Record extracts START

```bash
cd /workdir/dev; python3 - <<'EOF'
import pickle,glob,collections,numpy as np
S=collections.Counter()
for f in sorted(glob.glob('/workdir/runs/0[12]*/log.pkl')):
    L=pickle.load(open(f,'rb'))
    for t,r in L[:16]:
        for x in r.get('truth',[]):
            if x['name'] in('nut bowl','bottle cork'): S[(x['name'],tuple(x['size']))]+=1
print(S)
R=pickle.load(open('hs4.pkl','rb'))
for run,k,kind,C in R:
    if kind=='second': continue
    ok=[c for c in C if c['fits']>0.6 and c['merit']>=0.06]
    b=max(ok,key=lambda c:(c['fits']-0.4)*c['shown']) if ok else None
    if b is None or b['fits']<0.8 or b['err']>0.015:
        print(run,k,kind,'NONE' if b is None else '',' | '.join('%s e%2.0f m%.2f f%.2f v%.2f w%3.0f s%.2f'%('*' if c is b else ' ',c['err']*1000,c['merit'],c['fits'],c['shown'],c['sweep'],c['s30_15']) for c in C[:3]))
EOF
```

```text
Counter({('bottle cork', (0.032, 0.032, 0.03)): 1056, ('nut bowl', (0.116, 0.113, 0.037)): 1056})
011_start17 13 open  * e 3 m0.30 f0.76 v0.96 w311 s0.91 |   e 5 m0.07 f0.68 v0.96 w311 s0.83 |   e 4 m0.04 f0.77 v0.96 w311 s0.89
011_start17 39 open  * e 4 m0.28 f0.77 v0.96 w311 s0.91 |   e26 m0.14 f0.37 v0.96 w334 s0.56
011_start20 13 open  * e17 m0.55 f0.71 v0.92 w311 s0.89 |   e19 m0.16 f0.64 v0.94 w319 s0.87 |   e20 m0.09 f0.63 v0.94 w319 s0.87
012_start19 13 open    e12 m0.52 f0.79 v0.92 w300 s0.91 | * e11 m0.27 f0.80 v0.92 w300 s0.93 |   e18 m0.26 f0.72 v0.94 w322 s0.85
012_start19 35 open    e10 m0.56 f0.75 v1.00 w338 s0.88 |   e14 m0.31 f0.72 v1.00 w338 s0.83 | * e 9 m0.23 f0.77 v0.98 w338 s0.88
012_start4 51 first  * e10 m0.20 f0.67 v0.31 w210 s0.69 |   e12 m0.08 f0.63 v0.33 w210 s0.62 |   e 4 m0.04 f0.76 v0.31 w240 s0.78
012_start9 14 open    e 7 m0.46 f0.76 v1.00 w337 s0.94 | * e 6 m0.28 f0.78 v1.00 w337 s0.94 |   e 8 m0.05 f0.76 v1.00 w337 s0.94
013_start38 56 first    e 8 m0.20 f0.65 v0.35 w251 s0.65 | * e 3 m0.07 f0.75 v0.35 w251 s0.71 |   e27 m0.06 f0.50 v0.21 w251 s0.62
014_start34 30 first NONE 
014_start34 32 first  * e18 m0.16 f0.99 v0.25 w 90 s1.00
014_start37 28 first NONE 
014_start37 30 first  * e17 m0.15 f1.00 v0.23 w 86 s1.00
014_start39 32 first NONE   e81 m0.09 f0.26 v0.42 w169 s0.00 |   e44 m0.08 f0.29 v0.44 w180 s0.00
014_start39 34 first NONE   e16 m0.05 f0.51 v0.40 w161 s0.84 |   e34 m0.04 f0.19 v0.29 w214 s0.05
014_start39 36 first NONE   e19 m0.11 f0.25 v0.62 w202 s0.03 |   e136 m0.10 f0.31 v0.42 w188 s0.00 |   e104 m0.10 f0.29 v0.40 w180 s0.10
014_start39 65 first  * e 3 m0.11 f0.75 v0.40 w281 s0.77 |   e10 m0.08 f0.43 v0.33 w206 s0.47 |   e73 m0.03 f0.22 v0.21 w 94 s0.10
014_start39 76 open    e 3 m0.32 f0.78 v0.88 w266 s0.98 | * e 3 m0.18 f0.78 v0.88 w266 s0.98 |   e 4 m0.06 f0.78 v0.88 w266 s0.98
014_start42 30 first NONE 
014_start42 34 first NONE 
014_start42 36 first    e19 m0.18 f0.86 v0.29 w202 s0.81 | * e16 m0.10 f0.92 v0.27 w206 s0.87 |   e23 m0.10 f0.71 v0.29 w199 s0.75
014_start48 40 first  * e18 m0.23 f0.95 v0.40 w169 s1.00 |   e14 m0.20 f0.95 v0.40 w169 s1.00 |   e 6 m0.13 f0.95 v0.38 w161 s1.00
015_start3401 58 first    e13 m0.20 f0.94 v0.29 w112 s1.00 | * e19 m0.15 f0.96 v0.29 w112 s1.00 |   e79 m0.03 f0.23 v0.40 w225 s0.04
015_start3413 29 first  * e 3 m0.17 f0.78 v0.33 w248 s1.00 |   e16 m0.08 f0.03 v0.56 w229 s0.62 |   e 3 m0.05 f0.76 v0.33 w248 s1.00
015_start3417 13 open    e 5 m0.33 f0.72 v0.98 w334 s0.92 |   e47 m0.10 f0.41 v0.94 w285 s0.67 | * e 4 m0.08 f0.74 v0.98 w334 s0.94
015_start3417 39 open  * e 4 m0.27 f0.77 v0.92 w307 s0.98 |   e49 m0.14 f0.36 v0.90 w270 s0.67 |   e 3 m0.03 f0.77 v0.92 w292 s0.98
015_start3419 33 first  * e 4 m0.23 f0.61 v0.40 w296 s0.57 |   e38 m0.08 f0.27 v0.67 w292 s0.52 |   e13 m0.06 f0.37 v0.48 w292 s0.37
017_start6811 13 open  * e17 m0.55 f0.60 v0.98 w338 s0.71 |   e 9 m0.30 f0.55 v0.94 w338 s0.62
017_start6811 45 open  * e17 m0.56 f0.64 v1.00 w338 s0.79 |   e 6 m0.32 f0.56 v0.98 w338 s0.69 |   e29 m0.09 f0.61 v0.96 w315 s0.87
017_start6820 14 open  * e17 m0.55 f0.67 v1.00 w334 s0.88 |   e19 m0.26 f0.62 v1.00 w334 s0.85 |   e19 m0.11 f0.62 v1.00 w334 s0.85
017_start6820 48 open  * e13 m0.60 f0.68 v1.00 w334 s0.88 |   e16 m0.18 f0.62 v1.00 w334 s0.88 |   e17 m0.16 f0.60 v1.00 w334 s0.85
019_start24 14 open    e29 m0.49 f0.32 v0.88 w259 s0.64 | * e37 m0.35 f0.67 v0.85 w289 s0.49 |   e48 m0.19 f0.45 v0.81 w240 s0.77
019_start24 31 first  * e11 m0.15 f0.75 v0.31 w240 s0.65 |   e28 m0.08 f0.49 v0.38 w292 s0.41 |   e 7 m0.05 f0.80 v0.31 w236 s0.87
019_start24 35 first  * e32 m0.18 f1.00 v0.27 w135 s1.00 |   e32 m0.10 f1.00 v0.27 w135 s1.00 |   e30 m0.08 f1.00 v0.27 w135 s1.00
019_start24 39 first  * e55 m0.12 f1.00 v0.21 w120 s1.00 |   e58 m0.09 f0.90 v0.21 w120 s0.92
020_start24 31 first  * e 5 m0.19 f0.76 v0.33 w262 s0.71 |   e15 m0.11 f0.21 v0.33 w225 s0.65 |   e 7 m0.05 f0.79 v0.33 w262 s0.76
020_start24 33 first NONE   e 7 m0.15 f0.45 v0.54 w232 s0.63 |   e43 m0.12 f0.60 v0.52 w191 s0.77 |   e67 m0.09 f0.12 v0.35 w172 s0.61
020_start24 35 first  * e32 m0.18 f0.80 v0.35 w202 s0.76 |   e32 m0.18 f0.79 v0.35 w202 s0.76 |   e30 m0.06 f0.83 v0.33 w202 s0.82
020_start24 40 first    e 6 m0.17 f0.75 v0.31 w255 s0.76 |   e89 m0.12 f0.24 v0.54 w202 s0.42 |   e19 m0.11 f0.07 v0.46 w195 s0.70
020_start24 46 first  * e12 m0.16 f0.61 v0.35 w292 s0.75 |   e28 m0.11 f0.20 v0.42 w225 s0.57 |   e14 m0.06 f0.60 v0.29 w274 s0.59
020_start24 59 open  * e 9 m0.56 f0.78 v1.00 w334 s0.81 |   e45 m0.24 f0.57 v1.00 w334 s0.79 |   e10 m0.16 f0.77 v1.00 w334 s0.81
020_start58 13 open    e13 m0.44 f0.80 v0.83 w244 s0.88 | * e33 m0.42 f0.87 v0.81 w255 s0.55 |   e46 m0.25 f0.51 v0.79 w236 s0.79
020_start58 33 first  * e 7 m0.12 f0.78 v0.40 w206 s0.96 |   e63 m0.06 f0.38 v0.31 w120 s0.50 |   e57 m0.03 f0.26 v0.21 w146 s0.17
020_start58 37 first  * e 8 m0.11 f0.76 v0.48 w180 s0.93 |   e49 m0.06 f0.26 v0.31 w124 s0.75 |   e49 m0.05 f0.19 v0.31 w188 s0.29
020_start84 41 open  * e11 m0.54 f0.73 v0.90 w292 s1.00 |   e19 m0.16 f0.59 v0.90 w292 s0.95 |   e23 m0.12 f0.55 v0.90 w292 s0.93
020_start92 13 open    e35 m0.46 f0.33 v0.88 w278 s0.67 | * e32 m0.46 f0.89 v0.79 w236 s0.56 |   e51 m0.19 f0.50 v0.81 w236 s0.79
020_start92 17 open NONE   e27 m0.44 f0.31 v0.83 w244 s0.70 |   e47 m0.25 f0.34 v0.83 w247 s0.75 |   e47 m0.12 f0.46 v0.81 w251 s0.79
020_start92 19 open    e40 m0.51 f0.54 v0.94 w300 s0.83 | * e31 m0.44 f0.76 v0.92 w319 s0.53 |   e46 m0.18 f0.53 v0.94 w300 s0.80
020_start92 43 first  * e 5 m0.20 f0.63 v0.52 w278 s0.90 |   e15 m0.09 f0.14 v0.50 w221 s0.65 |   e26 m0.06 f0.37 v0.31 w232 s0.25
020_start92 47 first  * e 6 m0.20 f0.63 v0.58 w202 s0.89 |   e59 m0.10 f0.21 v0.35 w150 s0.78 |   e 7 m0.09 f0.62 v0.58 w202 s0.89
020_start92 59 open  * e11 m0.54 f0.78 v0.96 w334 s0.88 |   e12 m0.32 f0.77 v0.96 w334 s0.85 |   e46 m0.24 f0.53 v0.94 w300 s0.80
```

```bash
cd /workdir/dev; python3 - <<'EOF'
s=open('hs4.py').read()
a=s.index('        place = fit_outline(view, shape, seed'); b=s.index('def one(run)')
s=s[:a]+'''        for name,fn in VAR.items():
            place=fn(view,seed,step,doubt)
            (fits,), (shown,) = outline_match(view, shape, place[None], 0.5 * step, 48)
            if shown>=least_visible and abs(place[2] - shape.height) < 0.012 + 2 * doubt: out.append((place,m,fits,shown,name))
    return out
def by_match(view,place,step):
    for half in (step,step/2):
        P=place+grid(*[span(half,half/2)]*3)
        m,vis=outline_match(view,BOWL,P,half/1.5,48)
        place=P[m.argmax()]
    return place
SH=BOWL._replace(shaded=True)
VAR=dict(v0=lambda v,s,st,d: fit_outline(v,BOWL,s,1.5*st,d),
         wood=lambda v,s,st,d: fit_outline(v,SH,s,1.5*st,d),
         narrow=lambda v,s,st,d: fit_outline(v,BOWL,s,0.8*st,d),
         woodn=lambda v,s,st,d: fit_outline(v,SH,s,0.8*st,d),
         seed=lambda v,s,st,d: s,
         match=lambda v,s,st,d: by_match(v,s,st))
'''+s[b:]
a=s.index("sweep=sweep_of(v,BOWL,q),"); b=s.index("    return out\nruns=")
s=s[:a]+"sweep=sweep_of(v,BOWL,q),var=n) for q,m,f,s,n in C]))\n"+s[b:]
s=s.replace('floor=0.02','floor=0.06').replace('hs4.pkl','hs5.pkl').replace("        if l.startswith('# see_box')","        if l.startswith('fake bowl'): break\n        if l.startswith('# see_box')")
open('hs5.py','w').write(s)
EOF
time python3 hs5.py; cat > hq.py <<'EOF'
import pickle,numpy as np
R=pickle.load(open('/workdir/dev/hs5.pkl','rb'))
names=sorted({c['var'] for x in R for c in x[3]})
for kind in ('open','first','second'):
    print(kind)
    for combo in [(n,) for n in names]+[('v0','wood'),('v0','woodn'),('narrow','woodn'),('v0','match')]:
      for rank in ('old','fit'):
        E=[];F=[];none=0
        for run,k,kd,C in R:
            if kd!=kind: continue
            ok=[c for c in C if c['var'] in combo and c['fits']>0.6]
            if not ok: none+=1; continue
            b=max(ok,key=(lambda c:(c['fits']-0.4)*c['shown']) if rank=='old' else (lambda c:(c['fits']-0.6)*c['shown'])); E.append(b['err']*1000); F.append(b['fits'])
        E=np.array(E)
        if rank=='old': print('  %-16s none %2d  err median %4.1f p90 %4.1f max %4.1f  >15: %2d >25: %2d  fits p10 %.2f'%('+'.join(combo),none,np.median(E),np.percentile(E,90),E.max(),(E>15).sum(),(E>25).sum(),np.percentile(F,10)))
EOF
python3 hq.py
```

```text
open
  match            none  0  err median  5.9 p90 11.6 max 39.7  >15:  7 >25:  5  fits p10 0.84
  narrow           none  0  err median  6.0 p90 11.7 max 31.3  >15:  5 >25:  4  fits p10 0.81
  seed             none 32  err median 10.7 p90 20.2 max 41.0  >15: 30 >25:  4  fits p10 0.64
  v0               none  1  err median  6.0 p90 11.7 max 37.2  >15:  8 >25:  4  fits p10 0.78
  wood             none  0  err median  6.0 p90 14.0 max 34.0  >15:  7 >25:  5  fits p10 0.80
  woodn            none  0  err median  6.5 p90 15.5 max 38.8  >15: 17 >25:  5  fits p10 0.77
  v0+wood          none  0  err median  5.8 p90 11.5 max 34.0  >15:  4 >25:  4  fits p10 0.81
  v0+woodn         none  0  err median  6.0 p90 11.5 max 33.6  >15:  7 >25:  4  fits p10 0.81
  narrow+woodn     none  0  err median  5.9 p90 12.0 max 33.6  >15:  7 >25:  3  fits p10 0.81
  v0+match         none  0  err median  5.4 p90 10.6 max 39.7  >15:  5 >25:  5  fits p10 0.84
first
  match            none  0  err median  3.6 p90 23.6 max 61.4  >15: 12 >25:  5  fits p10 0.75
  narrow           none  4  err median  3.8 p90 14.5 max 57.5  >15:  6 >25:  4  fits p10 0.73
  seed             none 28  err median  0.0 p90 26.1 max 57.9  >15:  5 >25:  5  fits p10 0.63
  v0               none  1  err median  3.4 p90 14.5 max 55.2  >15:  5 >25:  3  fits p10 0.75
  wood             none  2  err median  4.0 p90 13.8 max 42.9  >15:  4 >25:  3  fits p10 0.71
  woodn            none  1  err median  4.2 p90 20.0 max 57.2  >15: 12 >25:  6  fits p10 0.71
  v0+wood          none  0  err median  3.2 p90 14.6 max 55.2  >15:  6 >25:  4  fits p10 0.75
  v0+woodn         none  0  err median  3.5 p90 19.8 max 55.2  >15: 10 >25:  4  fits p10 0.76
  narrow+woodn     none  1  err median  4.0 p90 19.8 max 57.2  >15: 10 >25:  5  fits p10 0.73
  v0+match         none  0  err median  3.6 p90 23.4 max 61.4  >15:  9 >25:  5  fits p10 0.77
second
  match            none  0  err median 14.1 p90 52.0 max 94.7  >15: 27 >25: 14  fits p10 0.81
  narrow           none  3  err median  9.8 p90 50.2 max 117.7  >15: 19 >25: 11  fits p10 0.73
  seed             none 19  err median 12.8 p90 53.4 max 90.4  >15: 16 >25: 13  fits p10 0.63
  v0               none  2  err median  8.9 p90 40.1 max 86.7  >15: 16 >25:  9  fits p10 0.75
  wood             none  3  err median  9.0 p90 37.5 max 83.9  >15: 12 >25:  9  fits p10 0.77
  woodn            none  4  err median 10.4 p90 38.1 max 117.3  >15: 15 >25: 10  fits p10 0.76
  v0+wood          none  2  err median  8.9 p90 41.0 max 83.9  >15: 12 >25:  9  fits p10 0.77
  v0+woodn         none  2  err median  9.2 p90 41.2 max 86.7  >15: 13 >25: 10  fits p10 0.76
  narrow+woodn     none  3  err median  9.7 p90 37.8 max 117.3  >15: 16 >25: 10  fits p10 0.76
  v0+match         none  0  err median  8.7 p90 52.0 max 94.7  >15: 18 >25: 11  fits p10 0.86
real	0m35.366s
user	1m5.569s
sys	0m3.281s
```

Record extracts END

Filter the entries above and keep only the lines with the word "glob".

import pickle,glob,collections,numpy as np
for f in sorted(glob.glob('/workdir/runs/0[12]*/log.pkl')):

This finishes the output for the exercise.